Amanhã,
Sinto daqui o cheio de naftalina que a professora colocava na biblioteca da minha primeira escola. Um pequeno armário marrom na parede do fundo da grande sala, com três prateleiras onde era guardado nosso acervo que, embora não muito grande (algo em torno de uns 20 livros), era visto como tesouro.
O maior livro de todos se chamava A bolsa amarela, da Lygia Bojunga. Lembro que ficava na prateleira mais alta, com sua capa chamativa, uma grande bolsa amarela. Cobiçava aquele livro porque sabia que, se conseguisse lê-lo, era sinal de que havia realmente aprendido a ler e eu queria, há como queria saber ler.
Tinha oito anos quando encarei as 104 páginas. Lembro de ter sentido além de muito orgulho de mim mesma, um grande movimento interno perante a história. Mas eu só lembrava da sensação, não lembrava absolutamente nada do que estava escrito naquelas 104 páginas até que dia desses em uma oficina que ministrava, não sei ao certo porque, falei desse livro e uma pessoa curiosa com seu conteúdo perguntou sobre o que se tratava a história e eu, tive que ser honesta, não fazia ideia pois havia restado apenas a sensação de ser algo importante.

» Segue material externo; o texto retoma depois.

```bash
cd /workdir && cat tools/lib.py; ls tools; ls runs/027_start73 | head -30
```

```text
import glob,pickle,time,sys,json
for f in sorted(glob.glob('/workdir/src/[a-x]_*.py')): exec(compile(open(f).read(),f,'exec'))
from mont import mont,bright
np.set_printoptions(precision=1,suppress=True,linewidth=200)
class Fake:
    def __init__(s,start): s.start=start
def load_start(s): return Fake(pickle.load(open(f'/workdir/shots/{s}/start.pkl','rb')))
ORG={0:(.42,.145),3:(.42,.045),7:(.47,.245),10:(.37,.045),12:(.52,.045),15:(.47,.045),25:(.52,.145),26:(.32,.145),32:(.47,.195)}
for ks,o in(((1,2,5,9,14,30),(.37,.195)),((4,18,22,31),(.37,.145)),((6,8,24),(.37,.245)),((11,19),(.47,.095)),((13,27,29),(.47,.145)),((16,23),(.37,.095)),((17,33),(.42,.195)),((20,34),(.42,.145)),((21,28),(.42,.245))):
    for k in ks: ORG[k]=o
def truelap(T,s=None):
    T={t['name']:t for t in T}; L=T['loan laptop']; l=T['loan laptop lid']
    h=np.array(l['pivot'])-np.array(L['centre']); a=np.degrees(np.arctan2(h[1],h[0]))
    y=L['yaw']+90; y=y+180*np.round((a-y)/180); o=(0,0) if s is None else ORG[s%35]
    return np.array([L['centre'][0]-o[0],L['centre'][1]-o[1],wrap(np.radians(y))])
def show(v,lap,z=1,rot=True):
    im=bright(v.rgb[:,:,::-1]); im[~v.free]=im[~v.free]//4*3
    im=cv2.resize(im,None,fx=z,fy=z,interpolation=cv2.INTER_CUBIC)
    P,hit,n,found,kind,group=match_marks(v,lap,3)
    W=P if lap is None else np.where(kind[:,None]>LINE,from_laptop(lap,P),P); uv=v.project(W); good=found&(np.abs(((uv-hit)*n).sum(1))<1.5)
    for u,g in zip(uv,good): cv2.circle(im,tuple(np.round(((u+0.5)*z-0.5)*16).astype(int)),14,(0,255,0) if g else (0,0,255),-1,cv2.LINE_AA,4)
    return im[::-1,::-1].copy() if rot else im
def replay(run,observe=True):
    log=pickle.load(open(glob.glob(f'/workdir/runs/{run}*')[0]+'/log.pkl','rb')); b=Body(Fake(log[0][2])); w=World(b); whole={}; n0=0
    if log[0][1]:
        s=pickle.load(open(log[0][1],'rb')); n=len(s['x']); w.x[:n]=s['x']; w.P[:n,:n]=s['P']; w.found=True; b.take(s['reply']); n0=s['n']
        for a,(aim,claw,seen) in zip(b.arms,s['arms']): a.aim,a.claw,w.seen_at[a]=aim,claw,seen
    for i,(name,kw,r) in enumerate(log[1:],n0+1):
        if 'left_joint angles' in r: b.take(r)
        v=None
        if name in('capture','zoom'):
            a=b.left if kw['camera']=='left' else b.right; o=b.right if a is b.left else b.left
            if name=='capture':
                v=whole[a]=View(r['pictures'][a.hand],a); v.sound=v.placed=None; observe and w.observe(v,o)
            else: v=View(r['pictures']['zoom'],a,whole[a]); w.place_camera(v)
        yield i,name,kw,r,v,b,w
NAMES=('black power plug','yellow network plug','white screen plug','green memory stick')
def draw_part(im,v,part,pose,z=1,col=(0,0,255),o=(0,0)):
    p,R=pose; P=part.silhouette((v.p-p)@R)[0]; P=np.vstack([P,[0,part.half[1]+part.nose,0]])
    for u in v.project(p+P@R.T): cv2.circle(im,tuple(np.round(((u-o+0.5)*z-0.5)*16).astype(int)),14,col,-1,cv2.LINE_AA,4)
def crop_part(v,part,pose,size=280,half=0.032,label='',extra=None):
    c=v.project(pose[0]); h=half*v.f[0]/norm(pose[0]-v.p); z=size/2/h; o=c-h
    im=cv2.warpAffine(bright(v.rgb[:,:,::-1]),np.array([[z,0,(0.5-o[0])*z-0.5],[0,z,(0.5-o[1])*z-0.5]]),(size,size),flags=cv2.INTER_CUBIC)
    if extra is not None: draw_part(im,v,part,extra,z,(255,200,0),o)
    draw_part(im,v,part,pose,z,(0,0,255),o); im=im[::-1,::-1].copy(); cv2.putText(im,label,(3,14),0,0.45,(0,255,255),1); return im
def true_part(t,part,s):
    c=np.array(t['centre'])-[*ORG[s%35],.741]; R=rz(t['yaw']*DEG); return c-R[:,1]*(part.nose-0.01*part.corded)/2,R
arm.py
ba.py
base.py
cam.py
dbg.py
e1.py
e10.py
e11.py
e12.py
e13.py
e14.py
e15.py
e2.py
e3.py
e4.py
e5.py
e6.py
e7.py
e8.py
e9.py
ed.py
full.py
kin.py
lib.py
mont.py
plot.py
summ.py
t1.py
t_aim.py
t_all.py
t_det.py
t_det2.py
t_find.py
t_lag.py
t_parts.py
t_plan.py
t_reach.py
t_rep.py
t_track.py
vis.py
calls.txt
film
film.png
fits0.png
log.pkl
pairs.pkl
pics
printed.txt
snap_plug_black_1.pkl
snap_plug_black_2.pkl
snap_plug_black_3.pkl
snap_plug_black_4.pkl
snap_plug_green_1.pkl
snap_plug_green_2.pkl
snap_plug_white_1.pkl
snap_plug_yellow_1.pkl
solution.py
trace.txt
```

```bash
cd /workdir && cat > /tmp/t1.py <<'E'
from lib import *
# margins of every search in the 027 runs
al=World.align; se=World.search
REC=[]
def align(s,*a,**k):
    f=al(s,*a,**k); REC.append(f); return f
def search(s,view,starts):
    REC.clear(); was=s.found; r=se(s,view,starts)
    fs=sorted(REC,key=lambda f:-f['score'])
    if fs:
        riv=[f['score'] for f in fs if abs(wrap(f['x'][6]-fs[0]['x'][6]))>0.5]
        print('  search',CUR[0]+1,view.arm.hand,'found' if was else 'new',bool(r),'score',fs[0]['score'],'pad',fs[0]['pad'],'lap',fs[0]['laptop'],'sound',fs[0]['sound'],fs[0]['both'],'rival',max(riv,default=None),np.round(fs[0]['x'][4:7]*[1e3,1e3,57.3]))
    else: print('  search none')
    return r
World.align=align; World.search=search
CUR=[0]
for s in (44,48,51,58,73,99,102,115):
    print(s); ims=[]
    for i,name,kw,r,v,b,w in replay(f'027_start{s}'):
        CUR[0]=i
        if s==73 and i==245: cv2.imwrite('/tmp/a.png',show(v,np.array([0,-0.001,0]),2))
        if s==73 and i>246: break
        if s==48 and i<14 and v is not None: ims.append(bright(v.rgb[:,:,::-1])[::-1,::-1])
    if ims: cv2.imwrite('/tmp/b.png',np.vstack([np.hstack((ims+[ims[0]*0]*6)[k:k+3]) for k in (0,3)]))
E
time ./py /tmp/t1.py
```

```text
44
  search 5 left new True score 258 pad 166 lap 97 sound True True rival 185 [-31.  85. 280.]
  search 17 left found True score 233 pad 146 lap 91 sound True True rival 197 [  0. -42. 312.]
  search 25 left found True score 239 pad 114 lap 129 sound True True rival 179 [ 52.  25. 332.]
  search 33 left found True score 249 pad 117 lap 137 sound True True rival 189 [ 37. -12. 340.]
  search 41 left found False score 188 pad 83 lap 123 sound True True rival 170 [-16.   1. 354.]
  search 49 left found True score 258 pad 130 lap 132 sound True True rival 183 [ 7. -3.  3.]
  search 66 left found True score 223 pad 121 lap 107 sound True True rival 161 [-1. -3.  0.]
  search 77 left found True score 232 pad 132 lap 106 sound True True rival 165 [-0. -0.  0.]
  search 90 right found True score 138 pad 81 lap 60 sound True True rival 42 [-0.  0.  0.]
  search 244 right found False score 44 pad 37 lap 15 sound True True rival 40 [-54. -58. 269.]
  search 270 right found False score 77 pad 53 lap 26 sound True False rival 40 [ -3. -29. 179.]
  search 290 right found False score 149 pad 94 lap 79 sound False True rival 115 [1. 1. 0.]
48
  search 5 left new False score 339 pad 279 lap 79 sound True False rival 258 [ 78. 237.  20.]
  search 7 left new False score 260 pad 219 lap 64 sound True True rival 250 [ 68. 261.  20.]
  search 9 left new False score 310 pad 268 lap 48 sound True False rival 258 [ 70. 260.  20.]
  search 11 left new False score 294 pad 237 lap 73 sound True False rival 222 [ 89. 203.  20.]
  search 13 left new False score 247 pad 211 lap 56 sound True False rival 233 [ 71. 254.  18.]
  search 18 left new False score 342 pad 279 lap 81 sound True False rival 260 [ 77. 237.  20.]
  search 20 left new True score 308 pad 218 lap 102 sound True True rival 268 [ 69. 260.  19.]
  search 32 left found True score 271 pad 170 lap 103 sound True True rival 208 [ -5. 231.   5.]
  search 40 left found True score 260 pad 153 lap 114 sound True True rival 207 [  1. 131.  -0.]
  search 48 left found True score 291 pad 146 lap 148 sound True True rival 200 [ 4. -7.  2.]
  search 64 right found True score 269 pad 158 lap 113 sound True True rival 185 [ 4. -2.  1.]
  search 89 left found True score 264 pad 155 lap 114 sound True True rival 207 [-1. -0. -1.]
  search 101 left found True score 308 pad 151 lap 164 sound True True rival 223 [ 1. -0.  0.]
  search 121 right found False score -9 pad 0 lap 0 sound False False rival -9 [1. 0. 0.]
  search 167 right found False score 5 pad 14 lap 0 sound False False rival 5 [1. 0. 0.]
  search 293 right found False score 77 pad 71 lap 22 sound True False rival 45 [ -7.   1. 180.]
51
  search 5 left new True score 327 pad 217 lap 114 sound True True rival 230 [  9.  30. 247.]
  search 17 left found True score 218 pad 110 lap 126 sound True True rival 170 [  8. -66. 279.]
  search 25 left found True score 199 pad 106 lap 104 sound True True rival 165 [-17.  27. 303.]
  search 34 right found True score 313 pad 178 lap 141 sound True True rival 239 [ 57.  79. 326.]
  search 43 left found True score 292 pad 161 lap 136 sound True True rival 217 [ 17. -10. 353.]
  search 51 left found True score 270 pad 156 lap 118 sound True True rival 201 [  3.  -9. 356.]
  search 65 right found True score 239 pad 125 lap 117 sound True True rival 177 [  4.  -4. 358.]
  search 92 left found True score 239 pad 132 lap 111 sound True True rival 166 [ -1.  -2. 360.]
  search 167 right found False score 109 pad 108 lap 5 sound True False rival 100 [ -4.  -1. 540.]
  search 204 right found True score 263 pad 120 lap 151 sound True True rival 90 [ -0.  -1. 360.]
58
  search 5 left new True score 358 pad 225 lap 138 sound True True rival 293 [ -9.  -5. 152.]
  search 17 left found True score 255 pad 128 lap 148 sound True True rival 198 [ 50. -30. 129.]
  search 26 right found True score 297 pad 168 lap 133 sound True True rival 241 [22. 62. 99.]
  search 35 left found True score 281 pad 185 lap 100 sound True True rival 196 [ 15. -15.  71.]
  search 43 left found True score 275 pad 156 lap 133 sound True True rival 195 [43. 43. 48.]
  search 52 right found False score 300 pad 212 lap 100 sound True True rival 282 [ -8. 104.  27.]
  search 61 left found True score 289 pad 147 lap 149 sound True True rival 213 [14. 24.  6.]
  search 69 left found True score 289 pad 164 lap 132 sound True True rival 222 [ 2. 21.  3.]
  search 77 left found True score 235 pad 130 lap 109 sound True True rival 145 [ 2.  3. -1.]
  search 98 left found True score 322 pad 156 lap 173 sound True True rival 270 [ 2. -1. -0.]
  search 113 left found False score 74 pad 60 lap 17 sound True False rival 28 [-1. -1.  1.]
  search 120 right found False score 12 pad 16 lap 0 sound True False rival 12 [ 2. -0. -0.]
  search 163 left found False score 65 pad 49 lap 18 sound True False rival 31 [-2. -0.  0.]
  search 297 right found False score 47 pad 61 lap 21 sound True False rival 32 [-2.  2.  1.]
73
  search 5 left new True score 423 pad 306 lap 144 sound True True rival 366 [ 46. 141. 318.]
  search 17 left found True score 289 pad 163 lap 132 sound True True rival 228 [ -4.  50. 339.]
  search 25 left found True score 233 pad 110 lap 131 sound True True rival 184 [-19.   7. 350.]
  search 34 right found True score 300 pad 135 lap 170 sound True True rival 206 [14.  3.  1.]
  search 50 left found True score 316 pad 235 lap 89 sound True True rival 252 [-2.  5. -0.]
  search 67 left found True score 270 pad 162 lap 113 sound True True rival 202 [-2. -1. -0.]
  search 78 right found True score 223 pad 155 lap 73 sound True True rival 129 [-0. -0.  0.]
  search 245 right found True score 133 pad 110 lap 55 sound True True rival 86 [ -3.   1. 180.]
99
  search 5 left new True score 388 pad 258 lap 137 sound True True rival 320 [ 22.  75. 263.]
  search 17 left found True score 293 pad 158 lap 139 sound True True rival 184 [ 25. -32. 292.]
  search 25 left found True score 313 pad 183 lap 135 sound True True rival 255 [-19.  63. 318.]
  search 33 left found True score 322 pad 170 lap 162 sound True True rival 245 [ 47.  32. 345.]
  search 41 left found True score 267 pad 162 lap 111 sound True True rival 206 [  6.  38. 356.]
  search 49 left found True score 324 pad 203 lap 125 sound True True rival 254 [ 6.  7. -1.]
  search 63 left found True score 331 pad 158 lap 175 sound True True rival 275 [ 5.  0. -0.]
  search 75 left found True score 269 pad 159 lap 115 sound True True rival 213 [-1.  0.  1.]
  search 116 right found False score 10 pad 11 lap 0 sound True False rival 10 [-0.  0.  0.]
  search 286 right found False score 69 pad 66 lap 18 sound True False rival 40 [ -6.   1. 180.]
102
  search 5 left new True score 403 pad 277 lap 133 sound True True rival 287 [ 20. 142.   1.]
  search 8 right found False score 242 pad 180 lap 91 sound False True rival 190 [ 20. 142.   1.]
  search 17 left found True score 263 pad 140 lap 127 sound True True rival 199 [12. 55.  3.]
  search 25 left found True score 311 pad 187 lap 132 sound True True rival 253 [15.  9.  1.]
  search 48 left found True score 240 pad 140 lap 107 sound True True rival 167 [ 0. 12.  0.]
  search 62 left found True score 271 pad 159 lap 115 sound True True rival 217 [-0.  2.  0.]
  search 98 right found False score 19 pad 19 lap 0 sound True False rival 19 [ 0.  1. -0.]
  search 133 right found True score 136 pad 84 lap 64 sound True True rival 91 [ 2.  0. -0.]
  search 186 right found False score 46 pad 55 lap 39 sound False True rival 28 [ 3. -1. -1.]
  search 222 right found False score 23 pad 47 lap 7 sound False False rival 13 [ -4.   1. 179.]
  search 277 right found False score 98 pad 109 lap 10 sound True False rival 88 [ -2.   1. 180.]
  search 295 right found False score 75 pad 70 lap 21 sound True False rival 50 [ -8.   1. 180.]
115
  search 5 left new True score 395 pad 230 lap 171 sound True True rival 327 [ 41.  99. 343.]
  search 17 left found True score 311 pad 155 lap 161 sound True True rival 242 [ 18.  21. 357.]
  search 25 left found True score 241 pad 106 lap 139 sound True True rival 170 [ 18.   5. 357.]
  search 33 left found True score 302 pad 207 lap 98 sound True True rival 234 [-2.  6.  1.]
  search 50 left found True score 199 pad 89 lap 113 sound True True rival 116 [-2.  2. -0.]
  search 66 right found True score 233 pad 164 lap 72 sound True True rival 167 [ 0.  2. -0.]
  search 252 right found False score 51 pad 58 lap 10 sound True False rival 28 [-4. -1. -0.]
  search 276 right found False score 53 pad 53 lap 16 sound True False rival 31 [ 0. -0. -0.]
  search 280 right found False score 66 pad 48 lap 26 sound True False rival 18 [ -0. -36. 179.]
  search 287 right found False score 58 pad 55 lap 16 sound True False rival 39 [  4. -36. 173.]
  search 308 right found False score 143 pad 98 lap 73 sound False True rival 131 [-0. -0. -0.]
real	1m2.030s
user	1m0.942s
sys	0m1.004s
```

Corri pesquisar e tal qual foi meu espanto ao ler a sinopse:
“É a história de uma menina que entra em conflito consigo mesma e com a família ao reprimir três grandes vontades (que ela esconde numa bolsa amarela) - a vontade de crescer, a de ser garoto e a de se tornar escritora. A partir dessa revelação- por si mesma uma contestação à estrutura familiar tradicional em cujo meio? criança não tem vontade?- essa menina sensível e imaginativa nos conta o seu dia-a-dia, juntando o mundo real da família ao mundo criado por sua imaginação fértil e povoado de amigos secretos e fantasias. Ao mesmo tempo que se sucedem episódios reais e fantásticos, uma aventura espiritual se processa, e a menina segue rumo à sua afirmação como pessoa”.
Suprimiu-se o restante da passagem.